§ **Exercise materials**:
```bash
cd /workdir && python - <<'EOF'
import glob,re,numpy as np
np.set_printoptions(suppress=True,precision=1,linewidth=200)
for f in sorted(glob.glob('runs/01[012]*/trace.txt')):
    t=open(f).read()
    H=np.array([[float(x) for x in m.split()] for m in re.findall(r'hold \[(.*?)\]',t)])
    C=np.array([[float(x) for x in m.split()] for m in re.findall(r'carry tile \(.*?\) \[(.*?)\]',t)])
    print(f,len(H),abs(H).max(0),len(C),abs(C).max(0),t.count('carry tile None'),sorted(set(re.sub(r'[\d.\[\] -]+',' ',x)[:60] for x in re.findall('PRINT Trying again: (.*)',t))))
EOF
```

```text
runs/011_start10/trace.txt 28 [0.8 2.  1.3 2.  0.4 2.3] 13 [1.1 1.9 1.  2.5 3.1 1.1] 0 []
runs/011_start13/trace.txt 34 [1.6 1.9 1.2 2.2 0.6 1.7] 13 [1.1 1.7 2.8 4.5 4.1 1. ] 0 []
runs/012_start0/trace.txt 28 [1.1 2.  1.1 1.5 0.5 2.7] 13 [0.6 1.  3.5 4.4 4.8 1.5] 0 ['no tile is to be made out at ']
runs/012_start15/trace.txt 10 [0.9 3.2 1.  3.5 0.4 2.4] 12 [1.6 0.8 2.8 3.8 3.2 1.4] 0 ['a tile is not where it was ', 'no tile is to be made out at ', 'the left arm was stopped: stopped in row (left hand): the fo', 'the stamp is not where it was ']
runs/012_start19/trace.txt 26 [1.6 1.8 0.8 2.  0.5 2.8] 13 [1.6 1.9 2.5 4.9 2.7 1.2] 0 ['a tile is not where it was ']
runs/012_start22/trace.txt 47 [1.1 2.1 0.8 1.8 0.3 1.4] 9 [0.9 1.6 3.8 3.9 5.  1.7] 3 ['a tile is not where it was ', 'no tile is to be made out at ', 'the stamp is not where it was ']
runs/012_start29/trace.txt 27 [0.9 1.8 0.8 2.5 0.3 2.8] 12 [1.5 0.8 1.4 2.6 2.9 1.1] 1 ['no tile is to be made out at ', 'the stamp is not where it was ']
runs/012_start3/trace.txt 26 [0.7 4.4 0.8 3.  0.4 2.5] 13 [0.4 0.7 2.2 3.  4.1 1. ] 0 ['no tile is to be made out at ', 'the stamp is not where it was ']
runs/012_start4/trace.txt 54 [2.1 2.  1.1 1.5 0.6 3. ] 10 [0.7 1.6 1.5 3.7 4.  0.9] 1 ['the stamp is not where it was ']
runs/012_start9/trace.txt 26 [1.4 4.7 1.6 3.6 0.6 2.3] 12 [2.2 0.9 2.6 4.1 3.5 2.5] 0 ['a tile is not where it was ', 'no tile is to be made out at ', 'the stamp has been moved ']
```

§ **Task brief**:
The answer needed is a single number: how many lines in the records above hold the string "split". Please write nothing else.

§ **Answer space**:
2